I found some matches in the kitchen, and another bottle of vodka. I brought a bunch of newspapers as well. Nancy had a whole plan of action figured out now. It sounded good to me.

We got the bed sluggishly burning. It gave off a lot of smoke. Nancy flew up to the ceiling by the bedroom door. She was holding a thick broom handle.

When the smoke started to trickle down the stairs to the shop, I ripped open my blouse and began screaming. "There's another Gary-brain up here! Oh, help me!" I stood at the head of the stairs looking desperate.

"I'll save you!" shouted one of the men in black. He came surging up the stairs, and I pretended to stagger backwards into the smoke-filled bedroom. Nancy was waiting right overhead, broomstick at the ready. When the man in black came in, I embraced him and held him steady so Nancy could whack him on the top of the head. It took three whacks to knock him out.

I got the gun out of his hand, shoved it under my skirt's waistband, and ran downstairs. I ran right into the other man in black. "One of those brains is loose up there," I cried. "I think it got Mrs. Fletcher!"

The man pushed past me. I hurried into the shop and locked the door to the stairs. Then I went to open the front door. Nancy was waiting out there. She'd flown down from Harry's bedroom window.

We ran into the workshop and got that door locked, too. Antie was in the workshop, turned off and lying on her side. I switched her power on and we got to work on the blunzing machinery.
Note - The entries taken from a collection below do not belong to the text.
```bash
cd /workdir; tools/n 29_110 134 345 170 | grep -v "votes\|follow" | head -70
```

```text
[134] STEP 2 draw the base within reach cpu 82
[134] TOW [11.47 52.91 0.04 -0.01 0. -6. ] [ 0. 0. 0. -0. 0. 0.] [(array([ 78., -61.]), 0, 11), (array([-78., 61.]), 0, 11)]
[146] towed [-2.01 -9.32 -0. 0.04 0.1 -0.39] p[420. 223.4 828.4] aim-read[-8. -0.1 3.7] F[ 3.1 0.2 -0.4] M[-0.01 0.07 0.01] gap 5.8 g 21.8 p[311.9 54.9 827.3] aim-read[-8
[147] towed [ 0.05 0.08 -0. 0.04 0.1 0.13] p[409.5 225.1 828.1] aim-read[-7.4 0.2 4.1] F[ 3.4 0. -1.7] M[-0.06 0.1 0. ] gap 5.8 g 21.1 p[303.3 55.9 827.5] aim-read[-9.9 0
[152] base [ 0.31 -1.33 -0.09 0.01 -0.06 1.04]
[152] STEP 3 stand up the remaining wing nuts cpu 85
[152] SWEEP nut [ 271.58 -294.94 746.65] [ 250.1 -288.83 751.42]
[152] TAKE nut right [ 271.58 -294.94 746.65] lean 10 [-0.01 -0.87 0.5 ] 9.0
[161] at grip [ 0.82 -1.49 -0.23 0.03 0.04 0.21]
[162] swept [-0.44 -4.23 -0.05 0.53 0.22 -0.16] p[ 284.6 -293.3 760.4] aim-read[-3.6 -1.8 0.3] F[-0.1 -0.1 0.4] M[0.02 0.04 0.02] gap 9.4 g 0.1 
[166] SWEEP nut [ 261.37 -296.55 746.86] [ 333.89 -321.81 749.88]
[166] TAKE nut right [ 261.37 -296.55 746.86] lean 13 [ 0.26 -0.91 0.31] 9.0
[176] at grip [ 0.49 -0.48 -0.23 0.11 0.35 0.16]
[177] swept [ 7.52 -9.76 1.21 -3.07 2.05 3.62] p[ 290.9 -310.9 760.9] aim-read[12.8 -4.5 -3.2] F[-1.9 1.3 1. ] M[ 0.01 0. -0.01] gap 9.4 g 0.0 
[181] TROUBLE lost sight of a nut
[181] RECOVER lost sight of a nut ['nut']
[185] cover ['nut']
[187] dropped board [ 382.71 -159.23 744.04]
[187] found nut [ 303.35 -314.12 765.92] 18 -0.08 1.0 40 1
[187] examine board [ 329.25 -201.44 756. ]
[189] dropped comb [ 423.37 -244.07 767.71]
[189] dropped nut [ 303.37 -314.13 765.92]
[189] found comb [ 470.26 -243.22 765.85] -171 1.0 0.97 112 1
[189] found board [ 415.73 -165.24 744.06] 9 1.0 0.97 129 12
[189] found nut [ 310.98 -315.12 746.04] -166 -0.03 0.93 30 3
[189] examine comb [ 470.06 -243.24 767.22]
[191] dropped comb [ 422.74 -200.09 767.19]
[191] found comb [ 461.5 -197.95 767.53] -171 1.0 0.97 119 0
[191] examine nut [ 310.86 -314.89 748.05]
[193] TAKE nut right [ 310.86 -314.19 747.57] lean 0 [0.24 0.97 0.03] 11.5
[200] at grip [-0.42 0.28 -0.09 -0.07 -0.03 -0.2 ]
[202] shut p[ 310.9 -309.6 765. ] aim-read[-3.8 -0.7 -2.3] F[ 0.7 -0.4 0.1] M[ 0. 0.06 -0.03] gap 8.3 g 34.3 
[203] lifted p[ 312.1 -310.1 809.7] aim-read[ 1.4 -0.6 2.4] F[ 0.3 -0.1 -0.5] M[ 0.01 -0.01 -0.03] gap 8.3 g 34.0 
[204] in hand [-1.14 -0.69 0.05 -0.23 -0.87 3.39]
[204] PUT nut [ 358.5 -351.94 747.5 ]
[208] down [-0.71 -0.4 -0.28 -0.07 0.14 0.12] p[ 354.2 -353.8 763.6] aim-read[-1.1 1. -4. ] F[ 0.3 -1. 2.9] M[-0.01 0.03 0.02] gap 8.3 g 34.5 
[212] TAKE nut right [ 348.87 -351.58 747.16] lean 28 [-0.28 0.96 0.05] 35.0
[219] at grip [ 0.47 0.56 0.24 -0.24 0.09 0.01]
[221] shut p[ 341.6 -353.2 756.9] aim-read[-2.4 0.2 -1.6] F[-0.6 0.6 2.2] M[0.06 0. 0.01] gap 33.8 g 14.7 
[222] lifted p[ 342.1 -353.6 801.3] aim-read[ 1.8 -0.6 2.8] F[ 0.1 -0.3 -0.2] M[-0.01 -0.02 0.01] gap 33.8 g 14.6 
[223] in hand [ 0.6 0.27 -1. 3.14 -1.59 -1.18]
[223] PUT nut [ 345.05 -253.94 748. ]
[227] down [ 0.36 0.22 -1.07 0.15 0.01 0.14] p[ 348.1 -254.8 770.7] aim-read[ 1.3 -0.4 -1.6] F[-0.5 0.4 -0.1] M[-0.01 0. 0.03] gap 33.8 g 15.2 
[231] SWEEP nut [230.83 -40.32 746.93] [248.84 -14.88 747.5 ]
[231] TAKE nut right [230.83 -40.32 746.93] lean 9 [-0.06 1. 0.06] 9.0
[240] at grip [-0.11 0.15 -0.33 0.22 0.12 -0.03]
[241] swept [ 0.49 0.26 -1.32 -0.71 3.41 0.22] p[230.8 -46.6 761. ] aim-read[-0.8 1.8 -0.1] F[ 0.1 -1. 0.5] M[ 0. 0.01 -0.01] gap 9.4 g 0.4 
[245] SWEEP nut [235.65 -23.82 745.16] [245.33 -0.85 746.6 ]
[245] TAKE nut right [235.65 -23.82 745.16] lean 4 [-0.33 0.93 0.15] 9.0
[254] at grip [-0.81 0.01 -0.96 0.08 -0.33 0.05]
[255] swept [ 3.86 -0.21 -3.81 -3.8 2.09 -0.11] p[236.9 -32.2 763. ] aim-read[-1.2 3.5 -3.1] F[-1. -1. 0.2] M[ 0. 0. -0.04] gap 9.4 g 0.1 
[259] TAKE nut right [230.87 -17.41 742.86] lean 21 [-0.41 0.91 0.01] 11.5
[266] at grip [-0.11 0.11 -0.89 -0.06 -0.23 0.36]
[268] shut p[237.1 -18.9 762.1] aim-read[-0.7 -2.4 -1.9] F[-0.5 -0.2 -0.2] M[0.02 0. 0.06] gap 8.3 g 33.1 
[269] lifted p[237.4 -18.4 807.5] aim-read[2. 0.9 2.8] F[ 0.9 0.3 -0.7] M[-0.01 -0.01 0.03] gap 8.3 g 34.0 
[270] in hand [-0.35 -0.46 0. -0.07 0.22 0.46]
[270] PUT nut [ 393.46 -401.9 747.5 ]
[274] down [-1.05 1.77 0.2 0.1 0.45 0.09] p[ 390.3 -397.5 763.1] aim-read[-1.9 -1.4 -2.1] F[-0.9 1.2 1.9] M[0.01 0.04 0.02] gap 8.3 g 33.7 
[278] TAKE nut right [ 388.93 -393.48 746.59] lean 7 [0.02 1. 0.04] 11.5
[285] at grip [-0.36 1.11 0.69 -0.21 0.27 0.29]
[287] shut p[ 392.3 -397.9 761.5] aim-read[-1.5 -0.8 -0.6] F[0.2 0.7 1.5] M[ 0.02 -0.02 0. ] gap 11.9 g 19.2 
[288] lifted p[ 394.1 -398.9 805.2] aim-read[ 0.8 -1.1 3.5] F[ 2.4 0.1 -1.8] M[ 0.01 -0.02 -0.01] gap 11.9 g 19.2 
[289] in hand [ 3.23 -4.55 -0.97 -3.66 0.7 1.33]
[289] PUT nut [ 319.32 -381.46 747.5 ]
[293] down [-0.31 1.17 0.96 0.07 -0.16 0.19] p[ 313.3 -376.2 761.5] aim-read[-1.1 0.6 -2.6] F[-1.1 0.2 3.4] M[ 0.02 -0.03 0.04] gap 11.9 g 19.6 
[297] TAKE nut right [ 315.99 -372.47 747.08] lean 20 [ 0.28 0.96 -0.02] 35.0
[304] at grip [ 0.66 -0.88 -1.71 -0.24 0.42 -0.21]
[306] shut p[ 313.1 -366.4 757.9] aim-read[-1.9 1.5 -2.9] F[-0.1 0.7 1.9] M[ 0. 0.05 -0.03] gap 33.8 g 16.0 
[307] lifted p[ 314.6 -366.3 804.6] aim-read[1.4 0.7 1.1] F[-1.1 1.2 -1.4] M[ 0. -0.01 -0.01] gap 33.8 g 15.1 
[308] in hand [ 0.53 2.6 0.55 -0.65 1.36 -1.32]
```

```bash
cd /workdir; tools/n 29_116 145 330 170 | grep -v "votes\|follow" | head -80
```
You could hear the footsteps of the men in black ru

"Go lie on that table in the blunzing chamber," I told Nancy. "Put on the breathing mask and get ready for the shot."

"I'm scared, Joe."

"Do you want me to go instead of you?"

"No. I'll do it." For the first time today Nancy kissed me. "I'll make a better world, Joe."

"The microwave cavity is ready," called Antie.

"Get the gluons from my purse!" I shouted. "Good luck, Nancy."

Now Nancy was in the blunzing chamber. I switched on the sheathing field. Antie poured the gluons into the microwave. There was noise out in the shop. I fired a random gunshot through the door. Antie fed the gluons into the vortex coil.

Noise and confusion took over. For the third and final time, someone got blunzed — but not just Nancy.

Everyone got blunzed this time, everyone on Earth. For that was Nancy's wish: that the Planck length be ten thousand kilometers big for the 2.4 seconds that her gluons lasted. Everyone got to make a wish at once.